Wednesday, January 27, 2016
Max knows what he doesn't know, and that's good
Max and I are staring at his iPad. He's supposed to use this week's vocabulary word, "whimsical," in a sentence and I'm waiting for him to do it. Only he's not.
Max says something and at first, I don't understand him. Then he repeats himself and I realize he's saying, "I don't know."
It is the first time I have ever heard him say those words, and I'm thrilled; it's a cognitive and behavioral breakthrough.
For a long time, when Max didn't get something he'd either stare blankly or get frustrated and whine. In recent years I've seen him fake understanding. Like we'll read an article for current events together and I'll ask if he gets it and he says "Yeah!" and nods vigorously, only when it comes time to answer questions, it's clear he didn't fully comprehend it. Max doesn't get tests at school, so it's sometimes hard to gauge what he is and isn't absorbing. It never occurred to me to teach him to say, "I don't know."
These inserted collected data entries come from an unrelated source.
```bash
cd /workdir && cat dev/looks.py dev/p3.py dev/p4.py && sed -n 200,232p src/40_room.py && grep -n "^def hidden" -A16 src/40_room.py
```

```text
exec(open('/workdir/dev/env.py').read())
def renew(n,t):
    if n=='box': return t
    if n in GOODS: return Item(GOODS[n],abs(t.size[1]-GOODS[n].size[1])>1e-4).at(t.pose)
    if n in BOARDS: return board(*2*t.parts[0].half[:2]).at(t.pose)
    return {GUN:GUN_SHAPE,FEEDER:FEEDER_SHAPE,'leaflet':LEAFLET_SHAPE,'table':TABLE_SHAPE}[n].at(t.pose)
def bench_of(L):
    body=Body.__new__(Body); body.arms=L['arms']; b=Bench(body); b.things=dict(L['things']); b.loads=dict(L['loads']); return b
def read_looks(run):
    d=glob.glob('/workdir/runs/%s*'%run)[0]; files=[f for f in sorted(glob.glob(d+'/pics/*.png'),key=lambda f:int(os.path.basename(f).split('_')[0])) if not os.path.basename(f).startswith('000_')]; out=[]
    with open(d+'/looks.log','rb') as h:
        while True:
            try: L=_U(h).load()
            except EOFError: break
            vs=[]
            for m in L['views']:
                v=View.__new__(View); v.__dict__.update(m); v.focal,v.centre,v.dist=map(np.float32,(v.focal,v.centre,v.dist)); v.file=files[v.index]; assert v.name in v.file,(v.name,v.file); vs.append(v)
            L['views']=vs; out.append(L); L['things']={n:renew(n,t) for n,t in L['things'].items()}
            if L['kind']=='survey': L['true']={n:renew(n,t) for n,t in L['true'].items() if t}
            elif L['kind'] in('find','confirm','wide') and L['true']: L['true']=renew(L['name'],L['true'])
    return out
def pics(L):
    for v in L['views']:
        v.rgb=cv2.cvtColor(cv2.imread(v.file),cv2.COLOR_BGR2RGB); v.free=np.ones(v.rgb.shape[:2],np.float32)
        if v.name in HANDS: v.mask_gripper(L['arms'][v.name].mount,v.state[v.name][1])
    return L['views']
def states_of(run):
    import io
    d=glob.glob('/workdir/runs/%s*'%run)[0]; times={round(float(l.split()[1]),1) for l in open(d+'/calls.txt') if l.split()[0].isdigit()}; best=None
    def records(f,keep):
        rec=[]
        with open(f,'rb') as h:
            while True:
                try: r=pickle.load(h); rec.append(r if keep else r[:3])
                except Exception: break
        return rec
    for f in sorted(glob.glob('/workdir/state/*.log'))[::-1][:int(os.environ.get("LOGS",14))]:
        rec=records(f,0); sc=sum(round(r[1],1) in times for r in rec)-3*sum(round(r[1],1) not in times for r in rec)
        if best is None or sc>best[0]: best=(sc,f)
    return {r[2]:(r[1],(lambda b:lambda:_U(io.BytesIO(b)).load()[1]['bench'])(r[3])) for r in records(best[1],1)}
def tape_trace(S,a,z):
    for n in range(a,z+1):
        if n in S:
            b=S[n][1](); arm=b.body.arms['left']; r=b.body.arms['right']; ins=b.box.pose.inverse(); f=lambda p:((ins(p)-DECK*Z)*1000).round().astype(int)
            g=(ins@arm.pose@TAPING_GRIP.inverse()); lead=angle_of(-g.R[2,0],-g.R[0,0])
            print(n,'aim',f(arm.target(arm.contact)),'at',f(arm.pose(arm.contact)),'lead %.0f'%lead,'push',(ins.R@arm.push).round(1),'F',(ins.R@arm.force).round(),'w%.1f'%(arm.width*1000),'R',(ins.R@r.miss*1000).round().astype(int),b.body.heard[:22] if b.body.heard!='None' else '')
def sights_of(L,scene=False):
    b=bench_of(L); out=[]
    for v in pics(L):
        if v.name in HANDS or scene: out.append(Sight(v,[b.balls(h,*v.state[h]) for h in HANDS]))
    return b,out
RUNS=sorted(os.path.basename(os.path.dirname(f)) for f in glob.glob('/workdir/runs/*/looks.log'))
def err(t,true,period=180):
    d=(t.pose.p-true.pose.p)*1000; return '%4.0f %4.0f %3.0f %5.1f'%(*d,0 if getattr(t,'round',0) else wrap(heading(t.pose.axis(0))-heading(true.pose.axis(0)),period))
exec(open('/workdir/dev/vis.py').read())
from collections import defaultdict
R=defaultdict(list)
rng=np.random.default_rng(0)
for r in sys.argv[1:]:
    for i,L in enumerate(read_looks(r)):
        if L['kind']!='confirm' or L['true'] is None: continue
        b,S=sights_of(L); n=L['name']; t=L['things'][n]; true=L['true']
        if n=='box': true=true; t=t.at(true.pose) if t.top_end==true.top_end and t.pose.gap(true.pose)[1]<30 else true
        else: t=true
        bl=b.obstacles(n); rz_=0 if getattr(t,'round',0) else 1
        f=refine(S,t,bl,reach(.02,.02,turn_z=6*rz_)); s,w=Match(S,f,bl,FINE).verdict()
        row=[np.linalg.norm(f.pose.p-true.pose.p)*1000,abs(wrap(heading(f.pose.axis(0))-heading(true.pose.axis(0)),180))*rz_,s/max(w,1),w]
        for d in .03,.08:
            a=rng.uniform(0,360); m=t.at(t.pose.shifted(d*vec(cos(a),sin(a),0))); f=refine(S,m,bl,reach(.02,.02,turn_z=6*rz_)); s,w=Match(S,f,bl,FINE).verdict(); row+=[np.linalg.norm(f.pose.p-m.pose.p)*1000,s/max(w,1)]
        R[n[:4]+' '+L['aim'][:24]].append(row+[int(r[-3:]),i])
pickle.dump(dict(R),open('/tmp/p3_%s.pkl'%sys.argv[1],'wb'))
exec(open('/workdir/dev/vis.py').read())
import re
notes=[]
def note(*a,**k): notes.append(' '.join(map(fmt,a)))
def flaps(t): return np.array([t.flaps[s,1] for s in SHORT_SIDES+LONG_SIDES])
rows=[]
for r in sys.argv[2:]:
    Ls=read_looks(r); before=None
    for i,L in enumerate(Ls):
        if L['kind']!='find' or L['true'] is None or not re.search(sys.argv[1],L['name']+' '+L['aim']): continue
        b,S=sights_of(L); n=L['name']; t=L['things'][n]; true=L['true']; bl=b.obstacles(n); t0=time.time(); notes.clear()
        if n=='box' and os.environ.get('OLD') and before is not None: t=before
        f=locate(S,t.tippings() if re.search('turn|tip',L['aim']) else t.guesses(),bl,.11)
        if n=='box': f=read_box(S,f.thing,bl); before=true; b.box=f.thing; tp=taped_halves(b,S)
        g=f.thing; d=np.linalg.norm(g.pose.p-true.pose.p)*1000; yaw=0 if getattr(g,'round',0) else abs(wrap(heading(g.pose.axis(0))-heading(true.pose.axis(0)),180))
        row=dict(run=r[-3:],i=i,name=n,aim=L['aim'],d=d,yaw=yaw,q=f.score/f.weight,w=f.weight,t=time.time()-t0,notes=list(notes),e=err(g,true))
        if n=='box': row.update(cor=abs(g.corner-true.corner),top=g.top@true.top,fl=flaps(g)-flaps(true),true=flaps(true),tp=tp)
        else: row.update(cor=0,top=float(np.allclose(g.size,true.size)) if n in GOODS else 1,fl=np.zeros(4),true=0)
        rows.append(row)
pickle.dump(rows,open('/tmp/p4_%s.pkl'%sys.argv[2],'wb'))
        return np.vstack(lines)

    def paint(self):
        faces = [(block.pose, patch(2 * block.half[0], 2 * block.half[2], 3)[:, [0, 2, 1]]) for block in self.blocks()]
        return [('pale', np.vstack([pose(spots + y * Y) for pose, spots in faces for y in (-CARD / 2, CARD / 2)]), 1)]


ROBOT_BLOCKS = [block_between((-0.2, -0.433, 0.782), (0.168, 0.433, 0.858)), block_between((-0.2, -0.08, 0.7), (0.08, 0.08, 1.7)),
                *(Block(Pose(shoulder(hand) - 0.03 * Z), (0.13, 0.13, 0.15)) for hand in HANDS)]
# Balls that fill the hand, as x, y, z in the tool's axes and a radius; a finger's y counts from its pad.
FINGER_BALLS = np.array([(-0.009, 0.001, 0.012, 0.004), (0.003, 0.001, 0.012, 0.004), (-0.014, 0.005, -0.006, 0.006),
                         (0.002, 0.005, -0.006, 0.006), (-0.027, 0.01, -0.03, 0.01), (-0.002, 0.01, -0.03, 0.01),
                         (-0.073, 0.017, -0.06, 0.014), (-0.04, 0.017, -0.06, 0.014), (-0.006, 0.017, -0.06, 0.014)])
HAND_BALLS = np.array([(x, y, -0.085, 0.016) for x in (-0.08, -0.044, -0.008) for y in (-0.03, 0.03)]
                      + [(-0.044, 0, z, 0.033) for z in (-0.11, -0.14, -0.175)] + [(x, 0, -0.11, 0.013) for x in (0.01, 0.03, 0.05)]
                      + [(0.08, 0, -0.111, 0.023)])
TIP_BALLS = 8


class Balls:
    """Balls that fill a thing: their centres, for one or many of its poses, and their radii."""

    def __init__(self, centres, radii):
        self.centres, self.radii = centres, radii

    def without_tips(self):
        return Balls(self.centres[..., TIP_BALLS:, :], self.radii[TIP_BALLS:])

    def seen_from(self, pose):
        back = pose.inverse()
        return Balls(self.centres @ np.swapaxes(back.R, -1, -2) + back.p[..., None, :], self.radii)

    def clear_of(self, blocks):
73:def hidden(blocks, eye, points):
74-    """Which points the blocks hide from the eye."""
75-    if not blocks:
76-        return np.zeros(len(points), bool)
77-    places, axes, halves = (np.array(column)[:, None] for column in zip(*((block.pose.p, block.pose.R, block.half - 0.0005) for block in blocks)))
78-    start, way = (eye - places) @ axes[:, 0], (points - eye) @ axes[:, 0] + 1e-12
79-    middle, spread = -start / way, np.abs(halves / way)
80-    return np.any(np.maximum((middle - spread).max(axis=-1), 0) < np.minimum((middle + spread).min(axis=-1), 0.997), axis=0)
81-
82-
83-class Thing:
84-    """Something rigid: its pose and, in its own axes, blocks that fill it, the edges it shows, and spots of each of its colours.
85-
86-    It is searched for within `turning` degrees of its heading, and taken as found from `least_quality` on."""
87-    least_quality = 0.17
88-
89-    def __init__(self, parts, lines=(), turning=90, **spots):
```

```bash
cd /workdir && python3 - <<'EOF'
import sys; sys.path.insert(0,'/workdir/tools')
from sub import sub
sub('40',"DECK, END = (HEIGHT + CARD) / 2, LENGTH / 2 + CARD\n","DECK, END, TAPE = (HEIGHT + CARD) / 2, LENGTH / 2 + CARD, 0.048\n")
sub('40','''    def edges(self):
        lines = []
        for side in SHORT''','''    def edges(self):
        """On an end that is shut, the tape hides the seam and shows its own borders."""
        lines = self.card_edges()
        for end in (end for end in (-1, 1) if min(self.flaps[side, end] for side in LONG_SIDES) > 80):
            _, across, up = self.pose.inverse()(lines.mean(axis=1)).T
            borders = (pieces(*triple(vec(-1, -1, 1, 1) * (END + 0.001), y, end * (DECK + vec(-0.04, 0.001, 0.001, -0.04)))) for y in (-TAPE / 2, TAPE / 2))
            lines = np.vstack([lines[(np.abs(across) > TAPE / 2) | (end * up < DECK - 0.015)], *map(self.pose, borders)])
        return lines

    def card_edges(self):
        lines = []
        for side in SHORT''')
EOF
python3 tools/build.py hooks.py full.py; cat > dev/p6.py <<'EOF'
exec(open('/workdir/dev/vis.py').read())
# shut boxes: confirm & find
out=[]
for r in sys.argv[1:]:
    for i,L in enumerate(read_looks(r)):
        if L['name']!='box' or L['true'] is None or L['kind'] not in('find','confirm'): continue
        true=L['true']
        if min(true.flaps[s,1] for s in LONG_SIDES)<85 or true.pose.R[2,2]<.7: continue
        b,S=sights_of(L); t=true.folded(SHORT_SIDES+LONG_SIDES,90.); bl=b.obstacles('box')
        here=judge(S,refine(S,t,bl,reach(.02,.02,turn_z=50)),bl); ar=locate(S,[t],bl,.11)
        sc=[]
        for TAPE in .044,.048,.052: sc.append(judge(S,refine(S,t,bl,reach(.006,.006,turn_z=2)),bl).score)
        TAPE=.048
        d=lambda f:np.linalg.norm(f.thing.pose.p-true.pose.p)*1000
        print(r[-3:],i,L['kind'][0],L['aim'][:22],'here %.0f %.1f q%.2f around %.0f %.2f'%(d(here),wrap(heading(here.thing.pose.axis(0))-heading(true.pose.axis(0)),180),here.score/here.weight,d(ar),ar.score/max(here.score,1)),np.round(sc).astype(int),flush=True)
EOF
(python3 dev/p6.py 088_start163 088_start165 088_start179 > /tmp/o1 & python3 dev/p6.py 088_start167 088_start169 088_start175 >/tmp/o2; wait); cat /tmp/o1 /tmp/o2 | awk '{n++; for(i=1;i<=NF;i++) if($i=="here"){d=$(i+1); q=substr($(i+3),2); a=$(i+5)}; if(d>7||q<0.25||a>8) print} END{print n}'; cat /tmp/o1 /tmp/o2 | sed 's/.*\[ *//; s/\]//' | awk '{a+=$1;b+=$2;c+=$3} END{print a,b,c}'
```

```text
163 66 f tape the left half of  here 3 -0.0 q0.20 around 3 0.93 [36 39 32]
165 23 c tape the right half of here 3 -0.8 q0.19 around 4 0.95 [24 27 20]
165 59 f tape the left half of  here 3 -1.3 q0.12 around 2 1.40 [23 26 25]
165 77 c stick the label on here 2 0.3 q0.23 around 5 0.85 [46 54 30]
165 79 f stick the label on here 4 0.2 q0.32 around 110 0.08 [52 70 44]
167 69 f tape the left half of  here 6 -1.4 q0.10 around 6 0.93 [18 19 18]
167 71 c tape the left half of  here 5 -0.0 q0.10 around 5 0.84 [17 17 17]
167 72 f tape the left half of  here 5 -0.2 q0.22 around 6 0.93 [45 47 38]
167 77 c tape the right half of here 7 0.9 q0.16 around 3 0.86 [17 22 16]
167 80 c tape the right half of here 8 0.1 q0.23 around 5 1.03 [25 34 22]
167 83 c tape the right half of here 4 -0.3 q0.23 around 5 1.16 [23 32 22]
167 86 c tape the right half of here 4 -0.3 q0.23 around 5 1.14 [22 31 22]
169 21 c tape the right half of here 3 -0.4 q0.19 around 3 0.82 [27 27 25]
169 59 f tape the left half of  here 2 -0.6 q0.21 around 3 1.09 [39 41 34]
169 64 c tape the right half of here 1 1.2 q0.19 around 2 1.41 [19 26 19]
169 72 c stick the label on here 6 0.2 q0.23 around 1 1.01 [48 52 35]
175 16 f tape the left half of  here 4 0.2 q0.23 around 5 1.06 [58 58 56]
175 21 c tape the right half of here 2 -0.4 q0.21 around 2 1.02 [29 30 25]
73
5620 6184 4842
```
Perhaps he doesn't disclose that he's not understanding because he aims to please. Maybe he's embarrassed. Or maybe he doesn't want to deal with additional explanations. The other evening, though, Max did acknowledge that he didn't know something. It takes a certain level of maturity and confidence to admit that (unlike a sister who shall remain nameless who makes like she knows everything). Ultimately, it will enrich his world, because if Dave, me and his teachers are aware that he isn't understanding we can keep at it until he does.
This is also a baby step toward self advocacy. Next up, I'd love for him to be able to say, "I need help with this" or "Can you explain that again?" We'll work on that.
We talked a little more about the word and came up with, "I am going to have whimsical balloons at my bar mitzvah." And he flashed me a smile because he nailed it, and he knew it.